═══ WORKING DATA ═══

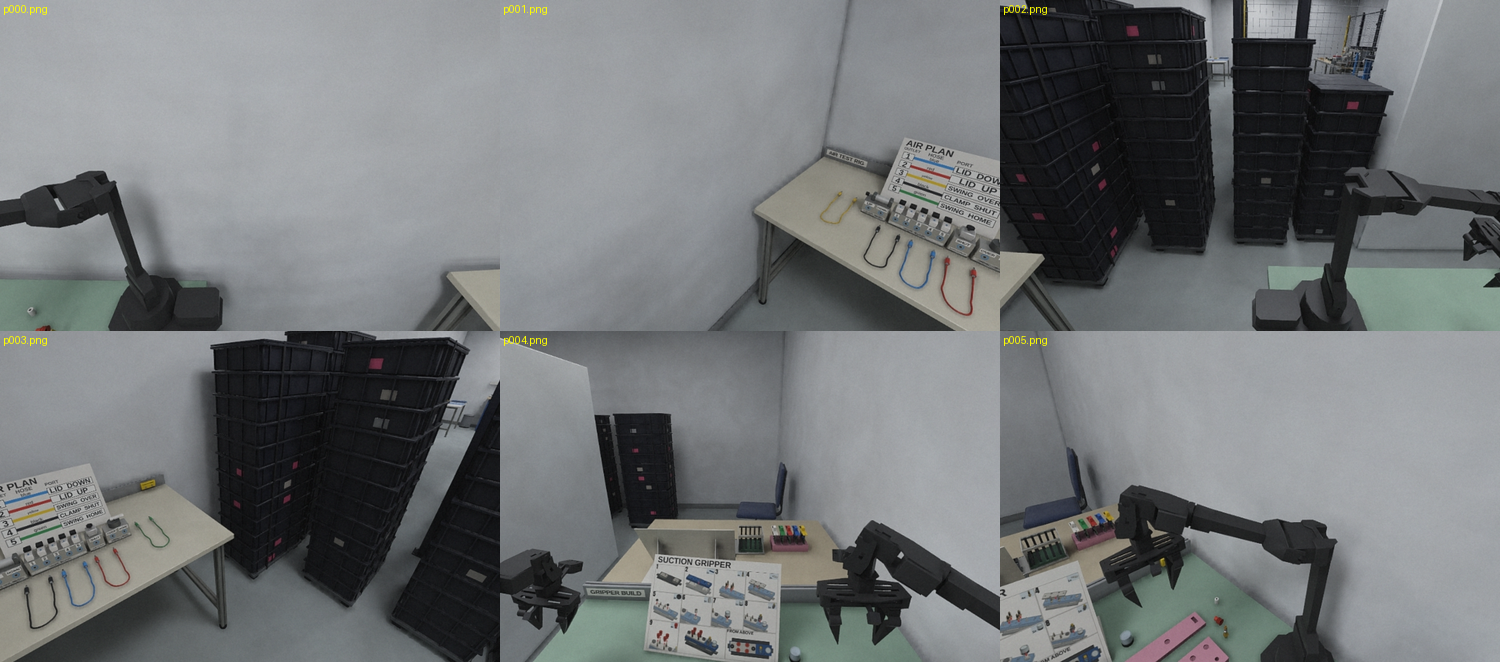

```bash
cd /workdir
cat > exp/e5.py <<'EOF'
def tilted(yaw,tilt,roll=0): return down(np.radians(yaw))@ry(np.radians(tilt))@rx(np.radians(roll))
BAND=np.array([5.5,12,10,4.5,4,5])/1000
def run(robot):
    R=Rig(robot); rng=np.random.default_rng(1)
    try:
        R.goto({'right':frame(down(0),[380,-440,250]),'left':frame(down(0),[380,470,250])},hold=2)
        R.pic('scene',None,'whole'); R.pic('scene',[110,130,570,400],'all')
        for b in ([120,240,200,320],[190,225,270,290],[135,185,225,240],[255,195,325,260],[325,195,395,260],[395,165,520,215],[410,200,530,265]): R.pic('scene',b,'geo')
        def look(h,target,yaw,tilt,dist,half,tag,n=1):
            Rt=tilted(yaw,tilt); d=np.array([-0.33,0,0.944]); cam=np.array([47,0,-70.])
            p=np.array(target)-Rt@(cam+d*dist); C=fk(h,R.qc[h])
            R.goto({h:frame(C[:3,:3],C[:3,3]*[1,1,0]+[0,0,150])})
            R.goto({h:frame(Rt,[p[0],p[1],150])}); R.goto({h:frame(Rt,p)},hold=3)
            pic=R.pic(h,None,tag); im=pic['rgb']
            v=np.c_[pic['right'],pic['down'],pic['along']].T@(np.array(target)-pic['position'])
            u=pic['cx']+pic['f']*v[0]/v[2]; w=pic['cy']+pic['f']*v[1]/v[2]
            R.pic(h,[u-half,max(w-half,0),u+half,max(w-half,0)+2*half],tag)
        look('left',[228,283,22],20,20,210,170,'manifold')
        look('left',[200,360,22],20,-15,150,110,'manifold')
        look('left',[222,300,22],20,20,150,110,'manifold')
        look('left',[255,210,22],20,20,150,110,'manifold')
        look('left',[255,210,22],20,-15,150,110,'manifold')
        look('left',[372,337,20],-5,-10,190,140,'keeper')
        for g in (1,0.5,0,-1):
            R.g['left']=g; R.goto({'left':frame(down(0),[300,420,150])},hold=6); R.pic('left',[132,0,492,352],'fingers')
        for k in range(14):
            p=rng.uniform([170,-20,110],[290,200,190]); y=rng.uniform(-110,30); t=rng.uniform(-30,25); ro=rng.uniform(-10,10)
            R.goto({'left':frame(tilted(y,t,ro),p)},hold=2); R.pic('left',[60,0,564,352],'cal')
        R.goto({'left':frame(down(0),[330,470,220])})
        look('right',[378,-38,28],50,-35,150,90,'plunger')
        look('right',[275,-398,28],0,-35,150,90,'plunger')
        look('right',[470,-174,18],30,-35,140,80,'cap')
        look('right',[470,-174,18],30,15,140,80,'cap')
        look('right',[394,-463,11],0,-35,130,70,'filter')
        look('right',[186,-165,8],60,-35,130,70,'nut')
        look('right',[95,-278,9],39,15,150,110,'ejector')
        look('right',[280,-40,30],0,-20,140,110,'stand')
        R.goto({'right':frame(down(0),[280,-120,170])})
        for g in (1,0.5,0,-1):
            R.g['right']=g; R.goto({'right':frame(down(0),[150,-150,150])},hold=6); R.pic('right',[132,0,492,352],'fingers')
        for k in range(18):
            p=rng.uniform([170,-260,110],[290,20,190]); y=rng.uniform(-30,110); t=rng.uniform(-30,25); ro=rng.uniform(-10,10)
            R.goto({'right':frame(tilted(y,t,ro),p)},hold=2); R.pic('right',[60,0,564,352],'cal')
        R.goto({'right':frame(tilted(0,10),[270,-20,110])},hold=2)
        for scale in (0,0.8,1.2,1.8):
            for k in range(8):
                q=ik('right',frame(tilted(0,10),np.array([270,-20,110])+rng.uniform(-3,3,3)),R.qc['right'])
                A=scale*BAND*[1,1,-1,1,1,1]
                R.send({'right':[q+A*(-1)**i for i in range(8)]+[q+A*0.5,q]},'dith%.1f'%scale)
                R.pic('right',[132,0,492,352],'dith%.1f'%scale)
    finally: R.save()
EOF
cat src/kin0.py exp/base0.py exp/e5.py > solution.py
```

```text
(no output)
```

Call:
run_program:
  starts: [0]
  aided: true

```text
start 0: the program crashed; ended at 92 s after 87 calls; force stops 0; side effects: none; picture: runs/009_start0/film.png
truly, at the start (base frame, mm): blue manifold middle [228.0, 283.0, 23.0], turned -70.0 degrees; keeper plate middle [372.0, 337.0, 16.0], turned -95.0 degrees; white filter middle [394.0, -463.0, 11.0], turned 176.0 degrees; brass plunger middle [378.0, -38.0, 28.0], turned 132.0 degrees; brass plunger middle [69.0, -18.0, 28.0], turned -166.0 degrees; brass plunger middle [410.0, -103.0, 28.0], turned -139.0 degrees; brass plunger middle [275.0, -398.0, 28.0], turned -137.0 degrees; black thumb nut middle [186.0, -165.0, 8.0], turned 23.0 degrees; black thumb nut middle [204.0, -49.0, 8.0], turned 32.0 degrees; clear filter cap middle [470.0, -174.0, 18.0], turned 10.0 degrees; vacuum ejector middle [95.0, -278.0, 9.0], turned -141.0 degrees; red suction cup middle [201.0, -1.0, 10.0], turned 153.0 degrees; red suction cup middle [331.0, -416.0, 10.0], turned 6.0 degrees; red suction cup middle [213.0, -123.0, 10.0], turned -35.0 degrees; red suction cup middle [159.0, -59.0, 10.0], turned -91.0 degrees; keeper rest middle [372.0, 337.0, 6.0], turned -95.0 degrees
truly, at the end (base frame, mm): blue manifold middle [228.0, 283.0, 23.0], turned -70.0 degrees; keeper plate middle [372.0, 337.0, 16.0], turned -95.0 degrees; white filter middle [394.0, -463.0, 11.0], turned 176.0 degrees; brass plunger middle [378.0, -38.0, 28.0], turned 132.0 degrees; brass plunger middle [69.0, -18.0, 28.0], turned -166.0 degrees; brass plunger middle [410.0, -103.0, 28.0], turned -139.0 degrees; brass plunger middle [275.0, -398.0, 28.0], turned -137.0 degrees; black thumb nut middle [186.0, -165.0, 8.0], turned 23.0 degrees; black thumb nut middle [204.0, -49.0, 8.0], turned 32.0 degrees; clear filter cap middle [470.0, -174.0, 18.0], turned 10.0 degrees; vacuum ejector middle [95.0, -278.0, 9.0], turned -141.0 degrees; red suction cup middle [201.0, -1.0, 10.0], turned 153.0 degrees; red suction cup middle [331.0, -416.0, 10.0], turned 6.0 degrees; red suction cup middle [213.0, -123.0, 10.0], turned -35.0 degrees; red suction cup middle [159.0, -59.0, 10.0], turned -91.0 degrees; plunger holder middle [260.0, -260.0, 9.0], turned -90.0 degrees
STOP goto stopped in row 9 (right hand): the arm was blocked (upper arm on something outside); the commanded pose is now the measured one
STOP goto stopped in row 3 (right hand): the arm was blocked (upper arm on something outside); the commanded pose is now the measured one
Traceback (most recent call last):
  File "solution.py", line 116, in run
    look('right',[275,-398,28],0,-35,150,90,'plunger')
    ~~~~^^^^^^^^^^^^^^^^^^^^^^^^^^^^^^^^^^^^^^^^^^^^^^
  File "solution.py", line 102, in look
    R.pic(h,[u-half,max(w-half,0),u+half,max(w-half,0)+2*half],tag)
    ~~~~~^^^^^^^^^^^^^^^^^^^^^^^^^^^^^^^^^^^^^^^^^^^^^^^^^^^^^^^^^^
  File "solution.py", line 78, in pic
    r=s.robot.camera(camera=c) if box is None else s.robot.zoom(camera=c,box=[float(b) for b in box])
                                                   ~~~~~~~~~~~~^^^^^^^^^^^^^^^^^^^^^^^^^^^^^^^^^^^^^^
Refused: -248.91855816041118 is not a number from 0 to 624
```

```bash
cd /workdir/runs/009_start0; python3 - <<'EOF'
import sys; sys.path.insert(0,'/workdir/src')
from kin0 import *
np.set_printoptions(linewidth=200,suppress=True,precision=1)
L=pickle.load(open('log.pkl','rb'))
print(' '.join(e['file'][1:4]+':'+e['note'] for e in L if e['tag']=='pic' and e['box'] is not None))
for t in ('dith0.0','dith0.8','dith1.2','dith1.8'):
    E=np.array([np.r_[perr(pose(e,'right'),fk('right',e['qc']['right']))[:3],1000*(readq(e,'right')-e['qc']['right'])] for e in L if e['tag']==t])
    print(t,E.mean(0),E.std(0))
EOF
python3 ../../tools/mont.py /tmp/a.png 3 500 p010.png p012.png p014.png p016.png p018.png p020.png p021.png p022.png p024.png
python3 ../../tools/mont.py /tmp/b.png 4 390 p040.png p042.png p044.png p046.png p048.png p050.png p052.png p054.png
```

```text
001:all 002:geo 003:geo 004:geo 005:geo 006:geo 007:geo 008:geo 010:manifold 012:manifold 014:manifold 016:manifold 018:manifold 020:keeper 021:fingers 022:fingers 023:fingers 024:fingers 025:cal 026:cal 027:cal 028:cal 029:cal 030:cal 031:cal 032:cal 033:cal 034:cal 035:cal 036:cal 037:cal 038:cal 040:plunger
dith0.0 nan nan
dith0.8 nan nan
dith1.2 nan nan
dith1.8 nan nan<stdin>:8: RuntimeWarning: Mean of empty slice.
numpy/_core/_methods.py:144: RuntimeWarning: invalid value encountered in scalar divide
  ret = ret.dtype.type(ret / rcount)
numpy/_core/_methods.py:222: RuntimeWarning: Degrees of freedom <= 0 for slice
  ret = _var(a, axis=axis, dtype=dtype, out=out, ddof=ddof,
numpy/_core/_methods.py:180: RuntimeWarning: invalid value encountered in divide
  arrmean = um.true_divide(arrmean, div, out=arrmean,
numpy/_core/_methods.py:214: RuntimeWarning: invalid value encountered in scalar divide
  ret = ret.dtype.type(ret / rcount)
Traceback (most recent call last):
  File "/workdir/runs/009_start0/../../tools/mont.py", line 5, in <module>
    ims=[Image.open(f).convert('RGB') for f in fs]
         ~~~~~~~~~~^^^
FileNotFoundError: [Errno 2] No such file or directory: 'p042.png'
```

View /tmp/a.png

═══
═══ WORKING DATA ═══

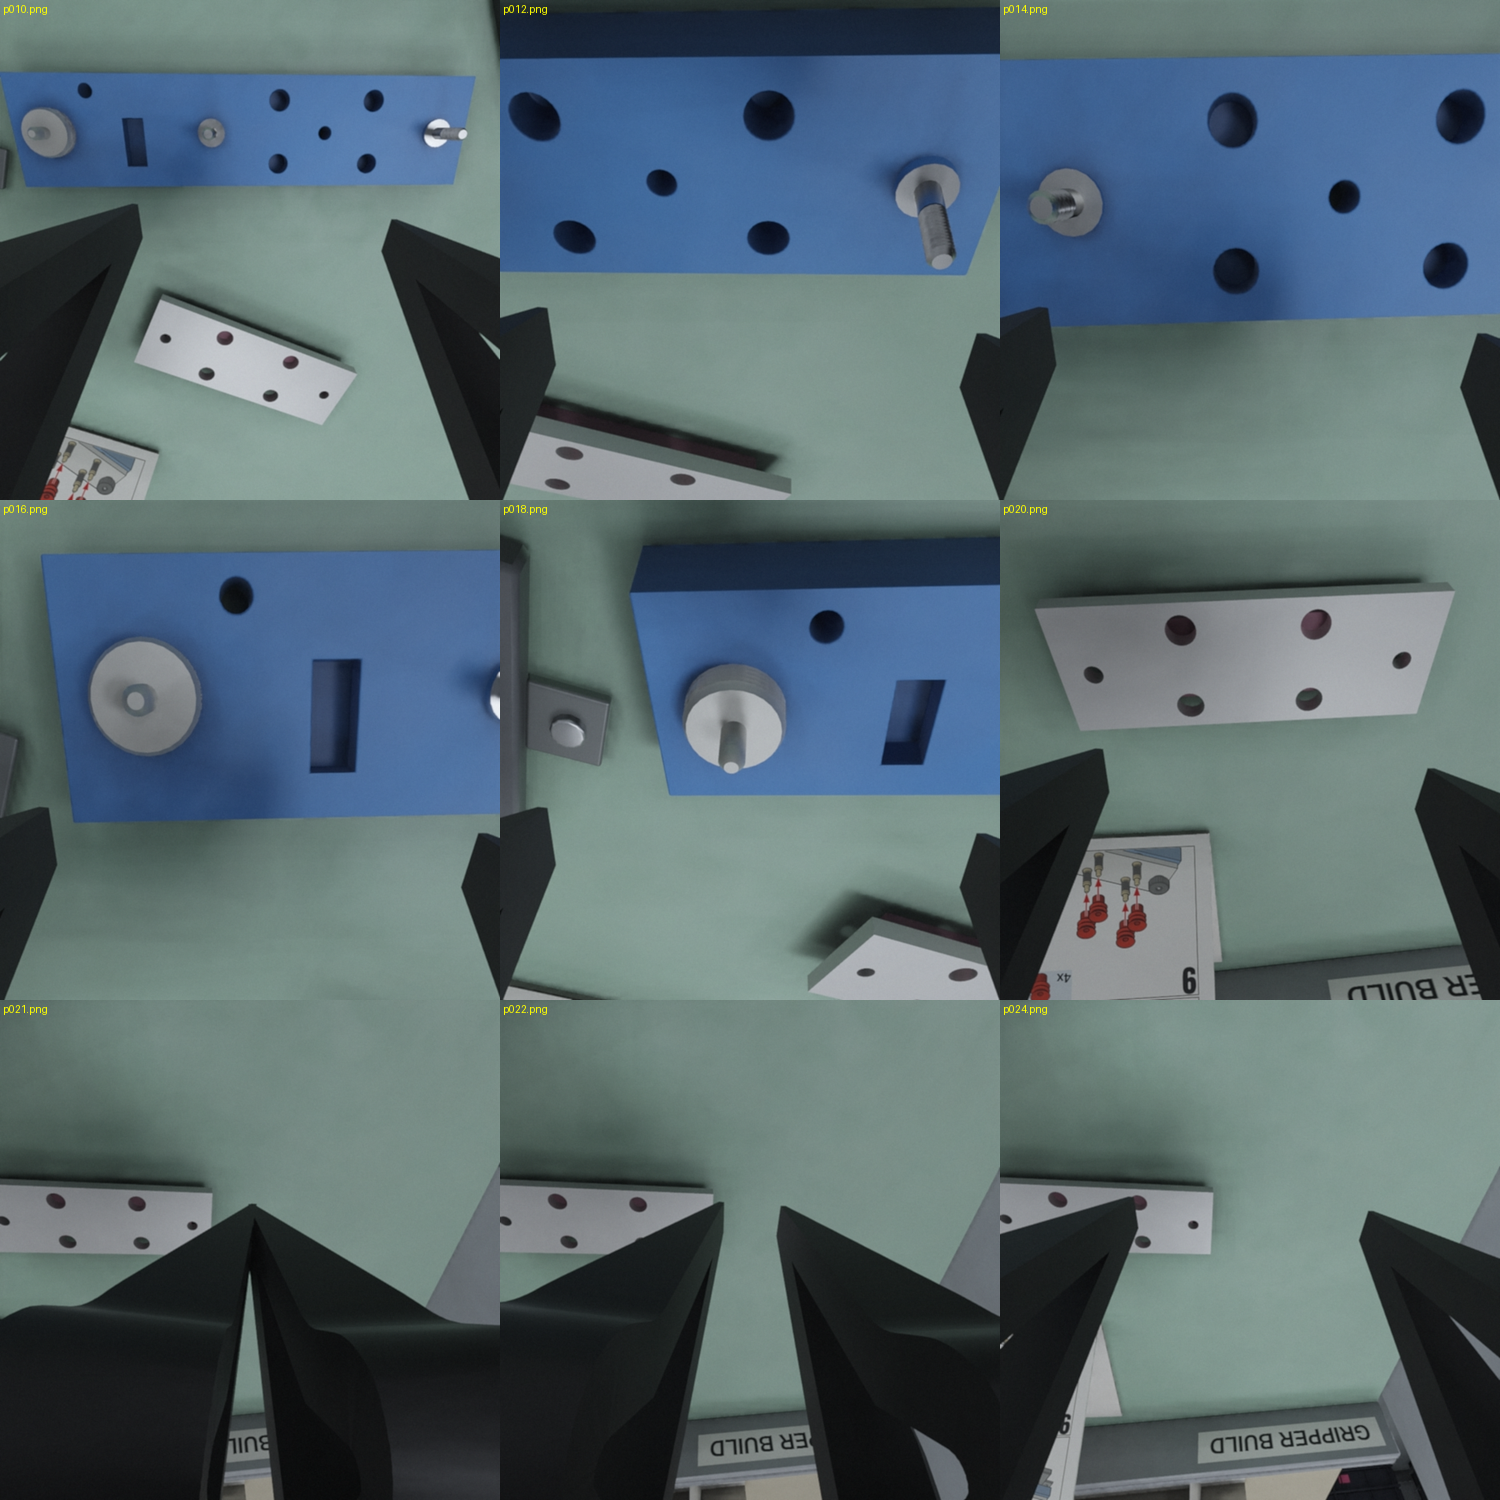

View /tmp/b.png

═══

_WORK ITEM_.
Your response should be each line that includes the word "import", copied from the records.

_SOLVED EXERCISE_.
import sys; sys.path.insert(0,'/workdir/src')
from kin0 import *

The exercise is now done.